The review will certainly discourage people from using Spanish fly (a powder created from blister beetles, which contain a toxin). Its use as an aphrodisiac in traditional Chinese and African cultures has resulted in deaths. Studies in rats have also shown it can be lethal.

Marcone’s survey looked at studies involving yohimbine, a chemical from West Africa’s yohimbine tree, which has been used to increase libido and in the treatment of impotence. It is legal only by prescription in Canada. Some products containing yohimbine bark extra have been sold online and in some retail outlets but Health Canada has issued an advisory warning people that there is a risk of potentially serious side effects.
The male and female libido-enhancing properties of the muira puama plant of Brazil and the maca root (sold over the counter by Canadian retailers) from a member of the mustard family found in the Andes are also attested to in a number of studies reviewed by Marcone.

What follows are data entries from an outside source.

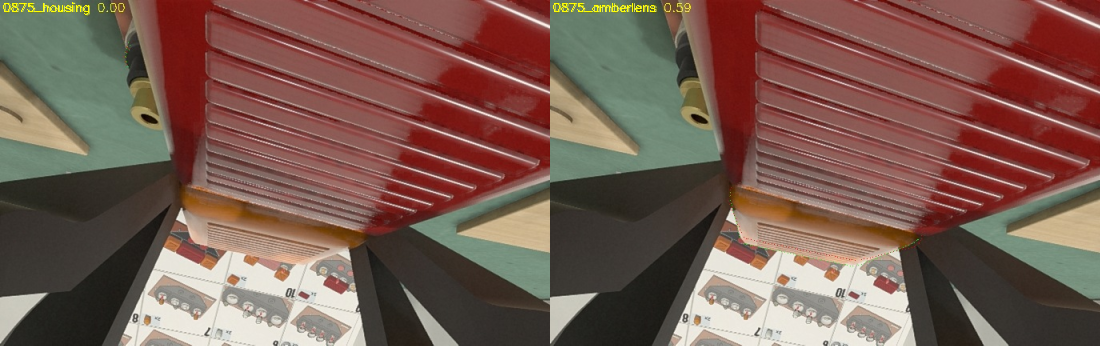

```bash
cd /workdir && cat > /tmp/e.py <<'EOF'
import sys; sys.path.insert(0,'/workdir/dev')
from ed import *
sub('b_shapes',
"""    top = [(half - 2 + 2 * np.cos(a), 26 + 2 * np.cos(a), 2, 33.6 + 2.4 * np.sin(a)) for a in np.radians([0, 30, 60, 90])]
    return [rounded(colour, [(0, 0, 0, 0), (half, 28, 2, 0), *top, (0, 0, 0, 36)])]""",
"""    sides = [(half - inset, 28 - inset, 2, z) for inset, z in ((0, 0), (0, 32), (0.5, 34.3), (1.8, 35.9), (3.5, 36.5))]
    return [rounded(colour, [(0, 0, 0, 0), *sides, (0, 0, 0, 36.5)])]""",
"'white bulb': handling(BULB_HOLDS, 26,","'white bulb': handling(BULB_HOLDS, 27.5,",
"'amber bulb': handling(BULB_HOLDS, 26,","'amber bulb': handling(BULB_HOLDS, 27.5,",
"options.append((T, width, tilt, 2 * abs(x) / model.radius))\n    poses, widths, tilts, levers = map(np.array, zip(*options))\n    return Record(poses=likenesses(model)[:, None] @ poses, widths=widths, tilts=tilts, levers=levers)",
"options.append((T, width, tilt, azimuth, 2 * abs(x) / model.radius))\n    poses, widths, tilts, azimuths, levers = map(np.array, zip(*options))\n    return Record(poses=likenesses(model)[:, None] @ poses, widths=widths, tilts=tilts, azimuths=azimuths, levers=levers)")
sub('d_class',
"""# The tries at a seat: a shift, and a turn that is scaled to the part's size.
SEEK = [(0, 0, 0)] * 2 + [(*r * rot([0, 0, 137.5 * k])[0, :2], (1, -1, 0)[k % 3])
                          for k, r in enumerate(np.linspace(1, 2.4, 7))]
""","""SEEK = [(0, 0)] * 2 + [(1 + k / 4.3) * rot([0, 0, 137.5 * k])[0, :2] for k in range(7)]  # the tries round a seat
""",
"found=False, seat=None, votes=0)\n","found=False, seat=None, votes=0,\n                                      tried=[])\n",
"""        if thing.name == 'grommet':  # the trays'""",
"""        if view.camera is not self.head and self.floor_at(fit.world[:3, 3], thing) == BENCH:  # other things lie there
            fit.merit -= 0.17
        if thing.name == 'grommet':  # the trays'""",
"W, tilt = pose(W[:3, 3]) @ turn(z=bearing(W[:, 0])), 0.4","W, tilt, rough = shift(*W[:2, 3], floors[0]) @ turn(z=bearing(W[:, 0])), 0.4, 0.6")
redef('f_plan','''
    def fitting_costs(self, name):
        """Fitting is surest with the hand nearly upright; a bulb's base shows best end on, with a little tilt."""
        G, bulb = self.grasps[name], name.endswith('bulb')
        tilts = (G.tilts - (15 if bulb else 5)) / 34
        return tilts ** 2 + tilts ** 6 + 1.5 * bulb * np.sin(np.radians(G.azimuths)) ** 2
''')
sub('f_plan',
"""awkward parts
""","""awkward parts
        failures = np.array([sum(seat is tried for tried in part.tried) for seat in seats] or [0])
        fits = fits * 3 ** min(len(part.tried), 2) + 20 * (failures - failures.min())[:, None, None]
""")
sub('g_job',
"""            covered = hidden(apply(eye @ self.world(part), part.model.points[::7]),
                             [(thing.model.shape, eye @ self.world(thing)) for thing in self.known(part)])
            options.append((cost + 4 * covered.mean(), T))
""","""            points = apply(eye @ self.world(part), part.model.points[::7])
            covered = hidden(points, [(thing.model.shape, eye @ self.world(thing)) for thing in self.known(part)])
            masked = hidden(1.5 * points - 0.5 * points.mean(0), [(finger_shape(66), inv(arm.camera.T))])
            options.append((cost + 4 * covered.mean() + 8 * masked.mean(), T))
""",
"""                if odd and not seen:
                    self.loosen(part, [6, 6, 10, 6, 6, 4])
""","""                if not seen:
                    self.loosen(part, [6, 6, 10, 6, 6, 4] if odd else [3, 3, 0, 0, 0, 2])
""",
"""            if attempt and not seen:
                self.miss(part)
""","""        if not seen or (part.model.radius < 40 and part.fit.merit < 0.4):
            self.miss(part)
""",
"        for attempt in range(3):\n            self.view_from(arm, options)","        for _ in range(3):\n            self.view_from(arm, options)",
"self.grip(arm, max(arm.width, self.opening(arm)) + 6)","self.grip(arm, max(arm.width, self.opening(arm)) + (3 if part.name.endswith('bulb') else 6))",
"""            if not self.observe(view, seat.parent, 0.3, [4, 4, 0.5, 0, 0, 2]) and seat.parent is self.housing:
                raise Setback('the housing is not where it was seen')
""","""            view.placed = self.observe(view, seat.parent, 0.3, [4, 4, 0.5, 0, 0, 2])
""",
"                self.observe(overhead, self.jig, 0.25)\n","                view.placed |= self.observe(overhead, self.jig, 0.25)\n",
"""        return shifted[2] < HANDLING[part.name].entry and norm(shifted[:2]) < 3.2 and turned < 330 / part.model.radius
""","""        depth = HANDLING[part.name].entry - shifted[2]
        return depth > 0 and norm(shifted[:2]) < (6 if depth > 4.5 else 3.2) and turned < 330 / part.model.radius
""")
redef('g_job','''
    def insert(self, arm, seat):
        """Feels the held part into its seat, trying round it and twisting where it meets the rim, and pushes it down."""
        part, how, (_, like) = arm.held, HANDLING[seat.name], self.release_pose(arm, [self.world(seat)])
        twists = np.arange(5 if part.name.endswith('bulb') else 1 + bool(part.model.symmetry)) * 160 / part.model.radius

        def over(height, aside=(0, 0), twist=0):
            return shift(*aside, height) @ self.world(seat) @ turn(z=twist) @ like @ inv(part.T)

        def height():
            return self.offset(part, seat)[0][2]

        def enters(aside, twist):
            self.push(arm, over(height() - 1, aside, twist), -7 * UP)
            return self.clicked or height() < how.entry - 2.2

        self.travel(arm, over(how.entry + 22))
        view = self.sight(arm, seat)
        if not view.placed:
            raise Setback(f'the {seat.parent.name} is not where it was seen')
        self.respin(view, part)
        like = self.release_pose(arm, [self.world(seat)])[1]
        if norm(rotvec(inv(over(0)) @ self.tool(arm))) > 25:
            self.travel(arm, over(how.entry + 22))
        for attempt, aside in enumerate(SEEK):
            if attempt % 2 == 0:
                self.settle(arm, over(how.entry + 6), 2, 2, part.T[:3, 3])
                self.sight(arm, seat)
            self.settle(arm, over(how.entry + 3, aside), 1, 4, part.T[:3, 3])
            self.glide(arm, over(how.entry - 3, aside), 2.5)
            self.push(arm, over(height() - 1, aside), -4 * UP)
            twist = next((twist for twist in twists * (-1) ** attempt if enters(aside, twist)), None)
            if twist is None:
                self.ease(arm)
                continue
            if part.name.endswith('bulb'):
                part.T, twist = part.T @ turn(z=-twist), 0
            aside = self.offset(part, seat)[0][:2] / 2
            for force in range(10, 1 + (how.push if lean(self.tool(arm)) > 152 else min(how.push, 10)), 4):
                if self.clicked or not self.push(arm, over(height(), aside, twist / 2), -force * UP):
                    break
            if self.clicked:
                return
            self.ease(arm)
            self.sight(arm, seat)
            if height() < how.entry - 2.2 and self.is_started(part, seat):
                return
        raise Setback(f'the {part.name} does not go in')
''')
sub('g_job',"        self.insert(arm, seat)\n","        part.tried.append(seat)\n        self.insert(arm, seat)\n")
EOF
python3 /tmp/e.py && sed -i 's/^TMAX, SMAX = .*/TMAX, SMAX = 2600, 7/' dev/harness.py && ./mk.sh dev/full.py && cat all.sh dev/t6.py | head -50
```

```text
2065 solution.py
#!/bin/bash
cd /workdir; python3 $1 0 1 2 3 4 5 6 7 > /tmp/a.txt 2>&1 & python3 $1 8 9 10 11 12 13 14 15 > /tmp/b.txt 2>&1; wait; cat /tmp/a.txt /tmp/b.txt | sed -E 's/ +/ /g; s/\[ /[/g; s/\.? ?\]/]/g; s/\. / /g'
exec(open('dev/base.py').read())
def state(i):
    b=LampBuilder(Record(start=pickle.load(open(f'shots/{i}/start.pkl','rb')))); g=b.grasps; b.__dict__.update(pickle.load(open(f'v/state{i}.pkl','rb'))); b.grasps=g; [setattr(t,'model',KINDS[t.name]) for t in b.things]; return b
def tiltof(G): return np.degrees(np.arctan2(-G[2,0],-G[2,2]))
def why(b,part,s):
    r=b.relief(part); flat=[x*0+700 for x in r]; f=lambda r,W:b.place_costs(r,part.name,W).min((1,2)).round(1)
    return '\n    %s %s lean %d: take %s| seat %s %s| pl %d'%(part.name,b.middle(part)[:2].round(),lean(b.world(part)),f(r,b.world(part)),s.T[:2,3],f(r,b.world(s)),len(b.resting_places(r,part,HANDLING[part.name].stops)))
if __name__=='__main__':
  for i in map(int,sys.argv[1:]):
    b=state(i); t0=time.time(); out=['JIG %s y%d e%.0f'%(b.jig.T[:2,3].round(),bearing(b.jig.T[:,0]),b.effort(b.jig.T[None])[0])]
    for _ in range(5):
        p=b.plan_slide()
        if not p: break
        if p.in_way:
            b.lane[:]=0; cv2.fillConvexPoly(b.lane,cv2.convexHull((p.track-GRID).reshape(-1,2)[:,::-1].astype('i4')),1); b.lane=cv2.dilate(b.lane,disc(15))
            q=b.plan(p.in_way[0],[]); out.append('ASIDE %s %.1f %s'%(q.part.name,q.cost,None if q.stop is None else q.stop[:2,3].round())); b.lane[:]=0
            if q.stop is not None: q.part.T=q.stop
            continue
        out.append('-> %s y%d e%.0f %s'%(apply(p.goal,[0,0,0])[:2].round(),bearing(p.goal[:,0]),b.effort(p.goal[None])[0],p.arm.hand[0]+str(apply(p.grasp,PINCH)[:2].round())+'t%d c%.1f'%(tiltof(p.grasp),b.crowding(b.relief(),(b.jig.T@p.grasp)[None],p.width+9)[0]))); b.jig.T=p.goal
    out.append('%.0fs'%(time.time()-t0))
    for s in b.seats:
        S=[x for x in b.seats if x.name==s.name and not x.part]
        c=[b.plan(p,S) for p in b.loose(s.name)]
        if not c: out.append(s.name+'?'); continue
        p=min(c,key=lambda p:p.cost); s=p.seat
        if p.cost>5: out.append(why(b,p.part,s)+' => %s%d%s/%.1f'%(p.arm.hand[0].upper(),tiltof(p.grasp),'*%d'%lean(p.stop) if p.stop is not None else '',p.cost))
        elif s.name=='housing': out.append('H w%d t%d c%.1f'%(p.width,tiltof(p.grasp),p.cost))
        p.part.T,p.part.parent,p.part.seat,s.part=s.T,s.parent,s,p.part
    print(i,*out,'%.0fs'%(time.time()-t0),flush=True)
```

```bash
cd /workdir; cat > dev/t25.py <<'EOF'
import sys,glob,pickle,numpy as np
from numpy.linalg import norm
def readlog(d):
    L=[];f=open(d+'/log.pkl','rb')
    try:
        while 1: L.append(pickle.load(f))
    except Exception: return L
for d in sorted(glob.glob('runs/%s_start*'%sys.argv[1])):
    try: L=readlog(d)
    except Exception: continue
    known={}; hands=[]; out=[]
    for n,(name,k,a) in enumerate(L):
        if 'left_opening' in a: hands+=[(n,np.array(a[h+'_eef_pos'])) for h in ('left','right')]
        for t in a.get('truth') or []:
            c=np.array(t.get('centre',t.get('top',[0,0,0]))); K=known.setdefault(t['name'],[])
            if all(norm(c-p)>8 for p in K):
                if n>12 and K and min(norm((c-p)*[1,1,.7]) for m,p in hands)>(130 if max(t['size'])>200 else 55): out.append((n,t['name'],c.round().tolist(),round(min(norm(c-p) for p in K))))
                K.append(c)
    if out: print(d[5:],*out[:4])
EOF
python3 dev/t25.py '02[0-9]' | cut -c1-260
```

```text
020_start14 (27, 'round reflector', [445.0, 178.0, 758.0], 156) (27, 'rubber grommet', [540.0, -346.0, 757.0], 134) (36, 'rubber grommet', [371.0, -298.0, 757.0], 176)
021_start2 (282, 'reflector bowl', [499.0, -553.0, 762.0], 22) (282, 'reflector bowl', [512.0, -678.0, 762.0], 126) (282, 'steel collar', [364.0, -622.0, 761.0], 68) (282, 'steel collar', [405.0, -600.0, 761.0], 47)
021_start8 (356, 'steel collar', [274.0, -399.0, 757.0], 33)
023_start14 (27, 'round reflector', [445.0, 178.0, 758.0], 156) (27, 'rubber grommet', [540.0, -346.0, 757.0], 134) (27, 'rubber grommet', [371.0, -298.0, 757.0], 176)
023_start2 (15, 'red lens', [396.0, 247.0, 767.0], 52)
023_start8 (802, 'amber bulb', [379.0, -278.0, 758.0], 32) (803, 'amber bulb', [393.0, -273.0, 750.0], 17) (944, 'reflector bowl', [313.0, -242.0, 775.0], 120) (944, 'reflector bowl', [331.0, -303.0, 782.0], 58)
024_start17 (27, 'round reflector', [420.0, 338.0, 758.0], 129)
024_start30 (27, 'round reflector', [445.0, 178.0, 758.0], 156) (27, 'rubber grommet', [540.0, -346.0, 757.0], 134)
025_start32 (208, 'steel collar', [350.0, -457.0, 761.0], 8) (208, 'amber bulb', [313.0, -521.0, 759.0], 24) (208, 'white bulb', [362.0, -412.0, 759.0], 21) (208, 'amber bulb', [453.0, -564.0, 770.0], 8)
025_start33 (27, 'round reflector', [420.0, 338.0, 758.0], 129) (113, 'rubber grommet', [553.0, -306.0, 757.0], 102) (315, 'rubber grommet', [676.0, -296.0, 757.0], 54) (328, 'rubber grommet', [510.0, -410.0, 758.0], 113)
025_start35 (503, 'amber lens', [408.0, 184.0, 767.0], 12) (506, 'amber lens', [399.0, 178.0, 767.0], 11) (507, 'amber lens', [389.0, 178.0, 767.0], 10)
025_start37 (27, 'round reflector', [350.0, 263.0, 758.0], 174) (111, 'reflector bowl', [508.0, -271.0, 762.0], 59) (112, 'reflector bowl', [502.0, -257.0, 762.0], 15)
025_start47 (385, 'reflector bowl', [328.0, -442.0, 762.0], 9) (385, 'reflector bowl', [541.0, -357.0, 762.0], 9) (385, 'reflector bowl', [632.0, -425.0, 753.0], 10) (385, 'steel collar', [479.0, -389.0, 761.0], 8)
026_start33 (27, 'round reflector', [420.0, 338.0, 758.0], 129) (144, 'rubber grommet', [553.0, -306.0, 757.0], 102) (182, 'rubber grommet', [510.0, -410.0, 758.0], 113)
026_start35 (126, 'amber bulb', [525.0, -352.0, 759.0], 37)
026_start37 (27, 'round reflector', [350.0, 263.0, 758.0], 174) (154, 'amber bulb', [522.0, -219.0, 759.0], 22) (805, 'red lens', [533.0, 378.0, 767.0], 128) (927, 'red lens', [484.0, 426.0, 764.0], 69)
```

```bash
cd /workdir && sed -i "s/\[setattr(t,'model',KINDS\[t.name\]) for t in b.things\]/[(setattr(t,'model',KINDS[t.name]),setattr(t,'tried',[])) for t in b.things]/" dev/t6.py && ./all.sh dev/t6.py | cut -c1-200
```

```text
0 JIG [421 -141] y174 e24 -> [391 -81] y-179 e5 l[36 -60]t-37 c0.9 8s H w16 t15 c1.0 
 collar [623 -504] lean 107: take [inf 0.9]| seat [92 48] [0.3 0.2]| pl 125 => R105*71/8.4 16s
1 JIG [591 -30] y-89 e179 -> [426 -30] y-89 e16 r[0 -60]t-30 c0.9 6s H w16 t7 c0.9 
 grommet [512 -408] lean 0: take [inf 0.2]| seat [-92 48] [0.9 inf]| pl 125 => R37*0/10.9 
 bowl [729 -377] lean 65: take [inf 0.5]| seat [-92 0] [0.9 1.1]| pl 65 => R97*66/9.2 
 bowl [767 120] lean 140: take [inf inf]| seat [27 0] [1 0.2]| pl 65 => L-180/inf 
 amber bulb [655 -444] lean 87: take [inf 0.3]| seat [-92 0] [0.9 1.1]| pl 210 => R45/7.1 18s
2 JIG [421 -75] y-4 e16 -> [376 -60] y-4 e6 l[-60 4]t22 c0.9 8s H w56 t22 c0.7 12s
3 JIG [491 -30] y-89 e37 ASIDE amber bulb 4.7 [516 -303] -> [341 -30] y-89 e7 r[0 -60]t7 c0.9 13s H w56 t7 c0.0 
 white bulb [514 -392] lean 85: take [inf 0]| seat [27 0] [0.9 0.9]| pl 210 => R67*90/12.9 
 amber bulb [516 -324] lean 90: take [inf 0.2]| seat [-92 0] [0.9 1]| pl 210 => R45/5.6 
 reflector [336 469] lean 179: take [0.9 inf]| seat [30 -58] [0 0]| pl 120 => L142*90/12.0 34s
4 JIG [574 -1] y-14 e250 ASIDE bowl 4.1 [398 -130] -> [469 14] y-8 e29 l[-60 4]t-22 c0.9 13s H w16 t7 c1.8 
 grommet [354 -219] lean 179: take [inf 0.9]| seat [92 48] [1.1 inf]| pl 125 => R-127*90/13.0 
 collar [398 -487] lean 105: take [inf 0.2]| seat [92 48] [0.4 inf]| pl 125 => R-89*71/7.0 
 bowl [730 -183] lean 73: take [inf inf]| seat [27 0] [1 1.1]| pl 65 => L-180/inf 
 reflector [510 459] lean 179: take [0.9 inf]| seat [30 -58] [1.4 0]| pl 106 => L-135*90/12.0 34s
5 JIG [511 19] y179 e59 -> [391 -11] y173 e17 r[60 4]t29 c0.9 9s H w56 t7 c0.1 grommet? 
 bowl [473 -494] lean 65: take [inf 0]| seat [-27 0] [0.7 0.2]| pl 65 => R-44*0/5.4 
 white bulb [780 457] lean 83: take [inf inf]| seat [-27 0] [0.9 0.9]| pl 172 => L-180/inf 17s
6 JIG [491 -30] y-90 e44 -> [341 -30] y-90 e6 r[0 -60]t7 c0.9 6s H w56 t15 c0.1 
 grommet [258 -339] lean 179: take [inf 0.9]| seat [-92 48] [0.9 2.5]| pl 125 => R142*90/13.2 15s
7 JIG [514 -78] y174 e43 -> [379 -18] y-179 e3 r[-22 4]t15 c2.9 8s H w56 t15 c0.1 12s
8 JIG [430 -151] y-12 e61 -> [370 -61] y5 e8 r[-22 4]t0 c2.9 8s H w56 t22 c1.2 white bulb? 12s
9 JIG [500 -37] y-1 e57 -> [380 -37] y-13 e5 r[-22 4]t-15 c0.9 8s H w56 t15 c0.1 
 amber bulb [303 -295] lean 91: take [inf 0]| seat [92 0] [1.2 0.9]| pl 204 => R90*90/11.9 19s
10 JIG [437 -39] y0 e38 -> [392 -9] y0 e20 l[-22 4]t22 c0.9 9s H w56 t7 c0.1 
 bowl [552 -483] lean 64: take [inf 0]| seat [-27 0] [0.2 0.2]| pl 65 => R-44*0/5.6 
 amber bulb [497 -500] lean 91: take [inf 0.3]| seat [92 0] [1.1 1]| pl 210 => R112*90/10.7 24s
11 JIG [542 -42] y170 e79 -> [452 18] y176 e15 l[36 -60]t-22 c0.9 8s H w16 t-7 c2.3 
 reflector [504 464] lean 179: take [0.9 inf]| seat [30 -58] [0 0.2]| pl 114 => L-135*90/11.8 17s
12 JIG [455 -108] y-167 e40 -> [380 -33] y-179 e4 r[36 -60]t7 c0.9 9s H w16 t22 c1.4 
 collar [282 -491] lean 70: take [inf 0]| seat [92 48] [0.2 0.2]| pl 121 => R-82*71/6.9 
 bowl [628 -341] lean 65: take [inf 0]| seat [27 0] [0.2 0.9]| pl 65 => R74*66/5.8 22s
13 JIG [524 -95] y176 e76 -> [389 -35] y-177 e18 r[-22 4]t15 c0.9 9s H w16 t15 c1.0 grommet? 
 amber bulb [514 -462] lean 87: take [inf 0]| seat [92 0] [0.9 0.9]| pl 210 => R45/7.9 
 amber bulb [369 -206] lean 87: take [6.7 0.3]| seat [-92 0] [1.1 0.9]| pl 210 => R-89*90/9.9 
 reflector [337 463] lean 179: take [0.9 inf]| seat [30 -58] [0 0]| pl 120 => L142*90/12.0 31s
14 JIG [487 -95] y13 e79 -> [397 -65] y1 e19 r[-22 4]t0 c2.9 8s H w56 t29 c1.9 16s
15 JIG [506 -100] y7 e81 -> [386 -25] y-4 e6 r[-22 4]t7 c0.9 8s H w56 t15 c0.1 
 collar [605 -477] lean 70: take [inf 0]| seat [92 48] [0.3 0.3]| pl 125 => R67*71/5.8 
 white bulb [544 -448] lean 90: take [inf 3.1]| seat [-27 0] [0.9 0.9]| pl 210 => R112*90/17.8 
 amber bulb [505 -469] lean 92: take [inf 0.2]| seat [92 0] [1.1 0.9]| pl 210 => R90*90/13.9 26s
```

Cloves, sage and nutmeg have had sexually stimulating effects in clinical studies in rats, but Marcone has encountered no research on humans.


Although chocolate has a reputed aphrodisiac effects, he says he found no study supporting this. He adds that certain ingredients in chocolate, such as phenylethylamine, “can affect serotonin and endorphin levels in the brain,’’ which can improve mood, he says.